In 57 Am. Jur. 323, it is said: “When a testator in destroying his will acts under fraudulent and undue influence, the will is considered not to have been revoked, and may be admitted to probate on establishing facts showing the existence and due execution of the will and its destruction by reason of such improper influence. The execution of a will and the destruction of a former will may be so closely connected in point of time as to constitute one transaction, indivisible as to inducement and purpose, so as to render inescapable the conclusion that undue influence sufficient to invalidate the later will rendered the destruction of the former will ineffective as a revocation. ’ ’ In support of the text there is cited In re Simmons’ Estate, 166 Minn. 65, 207 N. W. 189, and Neal v.
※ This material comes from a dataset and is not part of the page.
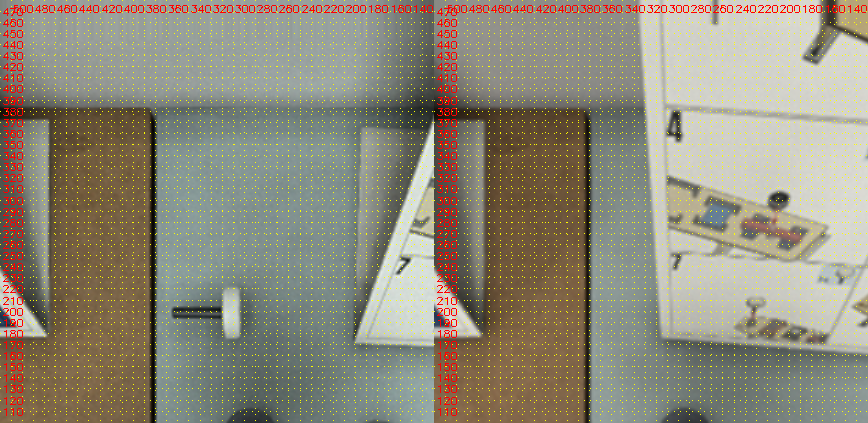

Caldwell, 326 Mo. 1146, 34 S. W. 2d 104, 109. In the Simmons case, 28 R. C. L. 168 is quoted with approval as follows: “A will destroyed by the testator himself in his lifetime, acting under fraudulent or undue influexice, is not considered as having been revoked, and may be admitted to probate on establishing facts showing the existence and due execution of the will, and its destruction by such improper influence. ’ ’

It appears that when Mrs. Elaine Love took Alice to Mr. Williams’ office on June 1 to get the will Alice had executed May 30, Alice had not been completely influenced to revoke that will. This is indicated by the fact that the will was not destroyed immediately, but was taken to the bank in Rogers and placed in Alice’s lock box. Later, when Elaine and Alice returned from Bentonville where Alice had executed the June 1 will, they again went to the bank and obtained the May 30 will. There Elaine says that Alice tore it into pieces; but Elaine kept the pieces and delivered them to her lawyer, Mr. Lardner, in Milwaukee. Mr. Lardner kept the torn pieces in his files. They were put back together and later introduced as evidence in this case. The May 30 will is not so badly mutilated that its terms are not clear. Moreover, the notebook of Mr. Williams’ secretary containing the terms of the May 30 will was available as evidence.

Proponents of the will further contend that even if the June 27 will was the result of undue influence, the testator ratified it by not changing the will between the time it was made and the time of her death some three months later. In support of this contention there is cited Cude v. Culberson, 30 Tenn. App. 628, 209 S. W. 2d 506. However, in the Cude case there was a republication of the will in the nature of a codicil executed some fifteen years after the making of the original will. In Page on Wills, Vol. 1, p. 392, it is said: “Since a will must be either valid or void and cannot be voidable, the doctrine of ratification has no application. If the will is invalid when made, the only method by which it can be made valid, in accordance with the statutes of wills, is by re-execution or republication.” In 57 Am. Jur. 257, it is said: “Undue influence, fraud and mistake are recognized grounds for contesting the probate of a will or setting aside probate, except where there has been a valid re-execution or republication of the will.” In the case at bar, there was no republication.

The judgment is reversed with directions to set aside probate of the June 27 will and to admit to probate the will of May 30.

The Chief Justice and Mr. Justice George Bose Smith not participating.

Mr. Justice McFaddin concurs. Mr. Justice Ward dissents.